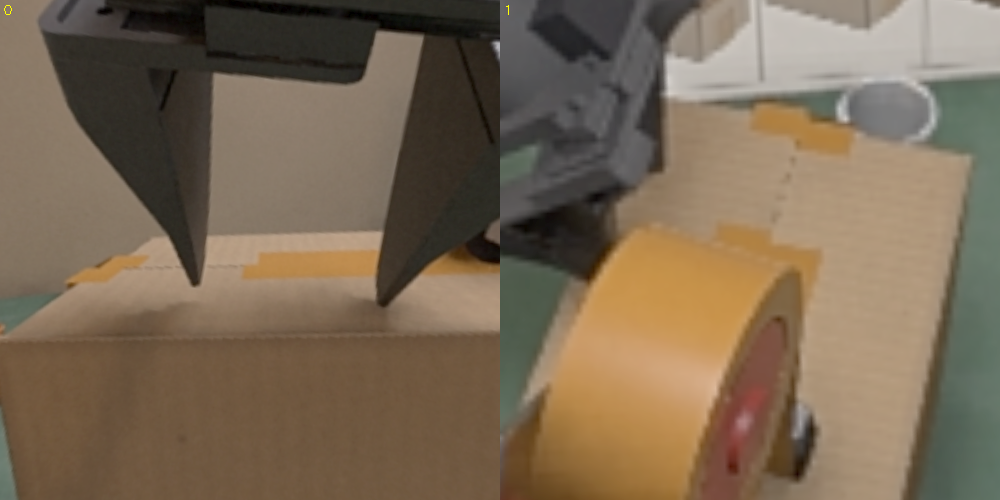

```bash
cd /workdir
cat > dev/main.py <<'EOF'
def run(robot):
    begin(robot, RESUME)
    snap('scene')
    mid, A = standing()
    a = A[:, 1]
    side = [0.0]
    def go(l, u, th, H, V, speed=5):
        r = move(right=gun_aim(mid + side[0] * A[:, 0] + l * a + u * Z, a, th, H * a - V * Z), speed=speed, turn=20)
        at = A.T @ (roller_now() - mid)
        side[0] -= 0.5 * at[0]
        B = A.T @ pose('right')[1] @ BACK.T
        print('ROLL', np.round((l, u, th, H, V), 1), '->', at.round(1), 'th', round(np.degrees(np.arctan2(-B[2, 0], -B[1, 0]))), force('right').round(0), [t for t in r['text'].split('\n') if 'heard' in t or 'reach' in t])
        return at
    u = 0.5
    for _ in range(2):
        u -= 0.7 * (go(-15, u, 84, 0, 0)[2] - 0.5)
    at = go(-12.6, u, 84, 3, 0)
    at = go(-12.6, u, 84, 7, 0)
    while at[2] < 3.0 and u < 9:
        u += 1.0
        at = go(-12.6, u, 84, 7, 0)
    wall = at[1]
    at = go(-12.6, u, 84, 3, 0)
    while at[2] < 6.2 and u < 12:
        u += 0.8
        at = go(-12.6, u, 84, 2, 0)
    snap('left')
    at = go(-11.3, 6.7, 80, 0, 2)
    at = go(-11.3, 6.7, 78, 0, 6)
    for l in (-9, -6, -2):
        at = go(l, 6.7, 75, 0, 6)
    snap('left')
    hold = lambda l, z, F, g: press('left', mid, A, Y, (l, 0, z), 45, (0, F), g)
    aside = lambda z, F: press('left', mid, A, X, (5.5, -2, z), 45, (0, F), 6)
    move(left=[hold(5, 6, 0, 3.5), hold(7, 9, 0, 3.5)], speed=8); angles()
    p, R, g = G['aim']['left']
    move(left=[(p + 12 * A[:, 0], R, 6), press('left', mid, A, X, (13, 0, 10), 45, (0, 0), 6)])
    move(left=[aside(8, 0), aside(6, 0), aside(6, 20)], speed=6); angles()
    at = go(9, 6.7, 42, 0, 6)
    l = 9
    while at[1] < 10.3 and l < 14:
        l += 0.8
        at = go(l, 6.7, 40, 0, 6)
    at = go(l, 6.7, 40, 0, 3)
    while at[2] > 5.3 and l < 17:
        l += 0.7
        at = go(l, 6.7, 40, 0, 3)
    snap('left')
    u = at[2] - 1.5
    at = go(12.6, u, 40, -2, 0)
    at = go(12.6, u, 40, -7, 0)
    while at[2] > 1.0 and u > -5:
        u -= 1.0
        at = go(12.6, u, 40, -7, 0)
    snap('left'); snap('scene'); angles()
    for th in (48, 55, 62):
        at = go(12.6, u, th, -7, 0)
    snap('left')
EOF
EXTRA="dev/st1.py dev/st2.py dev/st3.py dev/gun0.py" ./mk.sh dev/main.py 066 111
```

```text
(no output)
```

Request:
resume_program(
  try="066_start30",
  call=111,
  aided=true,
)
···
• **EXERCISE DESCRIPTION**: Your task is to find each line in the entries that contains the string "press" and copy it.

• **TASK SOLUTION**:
    hold = lambda l, z, F, g: press('left', mid, A, Y, (l, 0, z), 45, (0, F), g)
    aside = lambda z, F: press('left', mid, A, X, (5.5, -2, z), 45, (0, F), 6)
    move(left=[(p + 12 * A[:, 0], R, 6), press('left', mid, A, X, (13, 0, 10), 45, (0, 0), 6)])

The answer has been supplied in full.